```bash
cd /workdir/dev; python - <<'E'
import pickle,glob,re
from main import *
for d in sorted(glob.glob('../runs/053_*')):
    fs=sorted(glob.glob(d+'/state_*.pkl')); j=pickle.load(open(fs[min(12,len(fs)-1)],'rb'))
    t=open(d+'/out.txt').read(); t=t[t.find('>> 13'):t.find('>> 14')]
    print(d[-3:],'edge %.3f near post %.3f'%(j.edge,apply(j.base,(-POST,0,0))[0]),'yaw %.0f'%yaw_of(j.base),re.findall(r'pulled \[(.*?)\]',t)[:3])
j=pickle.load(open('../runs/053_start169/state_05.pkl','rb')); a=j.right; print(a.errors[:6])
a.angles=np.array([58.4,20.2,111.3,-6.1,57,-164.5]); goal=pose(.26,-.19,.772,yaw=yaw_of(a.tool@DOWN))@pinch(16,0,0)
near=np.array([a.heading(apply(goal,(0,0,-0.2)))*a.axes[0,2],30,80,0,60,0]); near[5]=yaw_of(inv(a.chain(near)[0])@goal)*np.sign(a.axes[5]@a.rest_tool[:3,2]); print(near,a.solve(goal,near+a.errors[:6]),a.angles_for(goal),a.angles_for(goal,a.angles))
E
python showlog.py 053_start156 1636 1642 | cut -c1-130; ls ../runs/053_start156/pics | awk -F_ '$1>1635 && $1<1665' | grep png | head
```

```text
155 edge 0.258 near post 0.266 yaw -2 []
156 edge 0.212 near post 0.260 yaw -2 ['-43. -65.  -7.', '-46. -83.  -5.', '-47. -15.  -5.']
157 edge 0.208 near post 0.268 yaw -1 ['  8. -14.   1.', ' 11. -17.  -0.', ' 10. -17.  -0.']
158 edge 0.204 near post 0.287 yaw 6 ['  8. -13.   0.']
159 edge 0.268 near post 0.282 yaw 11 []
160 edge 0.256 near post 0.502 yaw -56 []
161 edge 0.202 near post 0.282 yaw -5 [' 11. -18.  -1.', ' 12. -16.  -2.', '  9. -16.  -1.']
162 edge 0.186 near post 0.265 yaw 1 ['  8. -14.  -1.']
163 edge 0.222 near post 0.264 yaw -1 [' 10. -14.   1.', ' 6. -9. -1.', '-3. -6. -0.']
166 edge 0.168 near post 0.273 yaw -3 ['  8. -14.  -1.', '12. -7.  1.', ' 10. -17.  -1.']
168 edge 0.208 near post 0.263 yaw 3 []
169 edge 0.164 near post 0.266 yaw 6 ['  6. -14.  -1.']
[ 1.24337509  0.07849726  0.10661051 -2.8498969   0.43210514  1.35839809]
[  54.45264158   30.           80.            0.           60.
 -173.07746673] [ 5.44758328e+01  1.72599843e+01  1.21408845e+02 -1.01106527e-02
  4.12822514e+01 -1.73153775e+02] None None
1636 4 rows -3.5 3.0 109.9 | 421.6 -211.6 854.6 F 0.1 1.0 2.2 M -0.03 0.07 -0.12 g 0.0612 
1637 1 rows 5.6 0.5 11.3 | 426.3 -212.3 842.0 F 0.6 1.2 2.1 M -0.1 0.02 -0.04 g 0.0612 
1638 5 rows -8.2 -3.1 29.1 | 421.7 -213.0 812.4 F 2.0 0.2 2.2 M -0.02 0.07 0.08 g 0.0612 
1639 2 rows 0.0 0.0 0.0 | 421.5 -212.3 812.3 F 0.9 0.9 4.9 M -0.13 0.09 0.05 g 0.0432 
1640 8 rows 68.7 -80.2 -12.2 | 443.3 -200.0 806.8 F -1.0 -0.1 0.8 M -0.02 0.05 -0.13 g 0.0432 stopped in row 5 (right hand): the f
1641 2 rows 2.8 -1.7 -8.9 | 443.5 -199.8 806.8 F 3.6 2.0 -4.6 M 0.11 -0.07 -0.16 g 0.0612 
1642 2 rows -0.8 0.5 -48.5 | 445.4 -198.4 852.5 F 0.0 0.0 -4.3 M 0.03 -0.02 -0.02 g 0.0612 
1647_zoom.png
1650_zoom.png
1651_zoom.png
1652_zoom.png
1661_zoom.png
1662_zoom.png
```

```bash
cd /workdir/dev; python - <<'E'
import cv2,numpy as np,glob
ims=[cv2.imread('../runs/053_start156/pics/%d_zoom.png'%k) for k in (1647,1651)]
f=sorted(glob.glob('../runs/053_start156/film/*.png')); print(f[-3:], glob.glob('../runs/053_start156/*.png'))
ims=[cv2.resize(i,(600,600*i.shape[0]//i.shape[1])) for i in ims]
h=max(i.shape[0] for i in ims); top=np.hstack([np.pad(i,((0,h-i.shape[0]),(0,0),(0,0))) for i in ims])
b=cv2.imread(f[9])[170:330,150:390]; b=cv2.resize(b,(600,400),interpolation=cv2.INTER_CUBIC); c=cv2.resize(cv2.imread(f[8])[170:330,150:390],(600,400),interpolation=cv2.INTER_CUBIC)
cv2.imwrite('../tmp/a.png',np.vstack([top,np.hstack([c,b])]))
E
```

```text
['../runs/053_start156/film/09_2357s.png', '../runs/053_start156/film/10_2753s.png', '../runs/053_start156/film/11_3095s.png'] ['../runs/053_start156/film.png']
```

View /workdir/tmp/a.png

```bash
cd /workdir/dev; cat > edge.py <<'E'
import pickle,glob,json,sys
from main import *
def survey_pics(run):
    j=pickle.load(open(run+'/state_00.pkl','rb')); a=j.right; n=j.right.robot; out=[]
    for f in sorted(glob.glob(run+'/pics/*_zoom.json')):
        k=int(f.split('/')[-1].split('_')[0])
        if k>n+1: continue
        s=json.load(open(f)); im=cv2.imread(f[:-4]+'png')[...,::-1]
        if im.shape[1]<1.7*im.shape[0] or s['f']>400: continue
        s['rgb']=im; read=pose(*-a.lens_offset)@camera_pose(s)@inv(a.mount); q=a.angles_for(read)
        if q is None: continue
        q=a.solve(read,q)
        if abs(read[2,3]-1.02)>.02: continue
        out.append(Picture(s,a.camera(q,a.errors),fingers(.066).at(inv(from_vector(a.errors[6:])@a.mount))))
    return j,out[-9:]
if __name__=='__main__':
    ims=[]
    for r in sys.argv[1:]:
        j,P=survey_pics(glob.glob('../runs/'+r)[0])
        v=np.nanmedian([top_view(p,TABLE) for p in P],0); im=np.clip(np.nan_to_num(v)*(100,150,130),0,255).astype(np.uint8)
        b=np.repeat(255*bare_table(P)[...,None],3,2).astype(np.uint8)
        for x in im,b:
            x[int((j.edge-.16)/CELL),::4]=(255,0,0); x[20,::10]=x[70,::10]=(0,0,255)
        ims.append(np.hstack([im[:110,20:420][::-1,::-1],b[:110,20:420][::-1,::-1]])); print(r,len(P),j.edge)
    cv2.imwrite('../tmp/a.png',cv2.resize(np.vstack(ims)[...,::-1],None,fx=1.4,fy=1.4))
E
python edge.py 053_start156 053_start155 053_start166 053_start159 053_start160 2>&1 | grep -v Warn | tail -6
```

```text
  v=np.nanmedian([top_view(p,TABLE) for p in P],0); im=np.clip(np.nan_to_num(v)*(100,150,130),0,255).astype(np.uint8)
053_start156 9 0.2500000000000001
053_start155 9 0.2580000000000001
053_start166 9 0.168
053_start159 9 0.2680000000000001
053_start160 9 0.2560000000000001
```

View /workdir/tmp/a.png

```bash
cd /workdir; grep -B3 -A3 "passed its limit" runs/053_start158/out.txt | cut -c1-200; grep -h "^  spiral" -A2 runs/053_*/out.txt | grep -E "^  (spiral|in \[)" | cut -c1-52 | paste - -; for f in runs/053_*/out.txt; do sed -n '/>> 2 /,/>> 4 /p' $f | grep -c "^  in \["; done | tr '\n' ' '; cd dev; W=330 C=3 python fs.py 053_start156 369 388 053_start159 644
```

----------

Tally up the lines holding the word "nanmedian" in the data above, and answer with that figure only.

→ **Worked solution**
2